I have only read one book on Oprah’s pick of the 25 books you must read this summer. Yes, I’ve read the Hemingway book. I have not heard of most of these books at all. A couple, sure: the Kurlansky book, and the Cullen book. Take a look at the list and see where you stand.

And will you read or have you read any of these yourself?

re-entry

June 11th, 2009

So. I’m back in Richmond, Indiana. These are some of the things I have observed today:

– In the grocery store, a rather heavyset woman dressed in sandals, baggy khaki shorts, a baggy t-shirt. On her lower leg, an enormous tattoo of Mickey Mouse.
– A man in the grocery store who whistled like a bird, really loudly, the entire time I was in the store. It was like having a psychotic mockingbird one aisle over for, oh, 45 minutes. Yes. I did want to whack him. With a tennis racket — THWAPP – on the back of the head.
– A funeral procession going west on National Road as I was driving east. Everyone stopped but for a large champagne beige SUV.
– Reading the student evaluations from my spring class and realizing at least one student hated me, or perhaps the world at large; it was hard to tell in the laconic tone of the brief comments what he or she really thought. The rest? Noncommittal or cheery. Nothing of substance, not at all.
– The pile of mail to throw away at home was three times the size of the pile to keep. The pile of mail to throw away at school? All of it.

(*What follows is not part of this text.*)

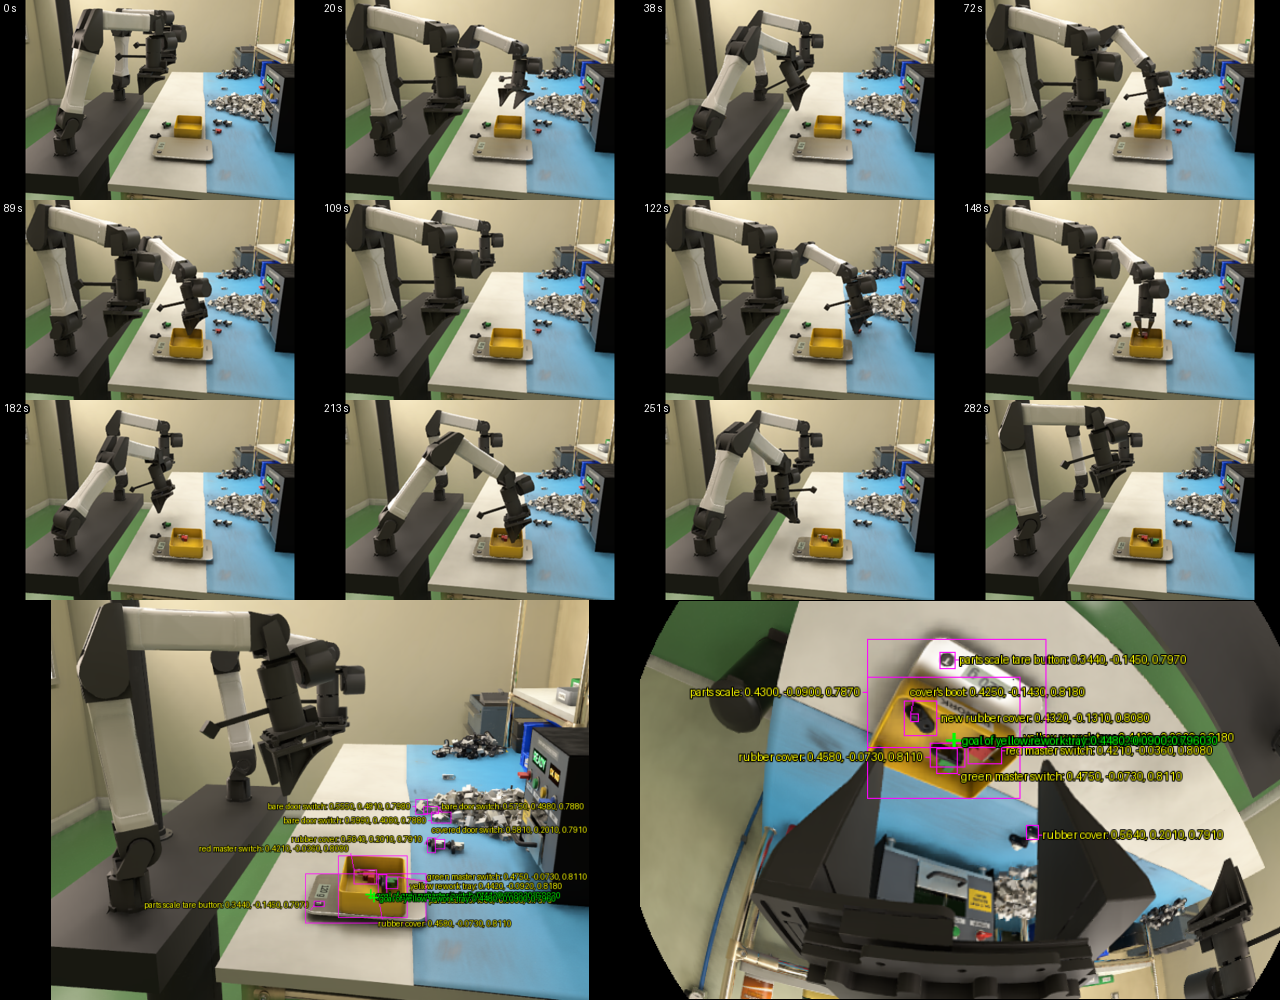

I am going to watch a cheery movie tonight, toast a good couple of weeks, and get over the slightly nasty burn of re-entry by tomorrow.

off

June 9th, 2009

Today, I’m headed slowly home. I will miss this place, the Virginia Center for the Creative Arts, miss the lovely people I met here — Fern, Sheila, Wendy, Samiya, Randon, Claudia. There are more, a long list of creative, wonderfully supportive, intelligent people here. Their presence has renewed my faith in everything: writing, art, life itself. I am carrying them with me as I drive. (And, yes, dear Fern: I promise not to write while driving. Honest.)

Perhaps most of all, in a place beyond words, I will miss Fella. That friendly, gregarious, gorgeous horse has healed my soul.

I’m ready to go home. I miss the dogs, the wide flatness of Indiana, the “leaky cats”*, and I miss Kurt. Off I go…

—–

*Leaky cats: From Claudia, a phrase I now adore.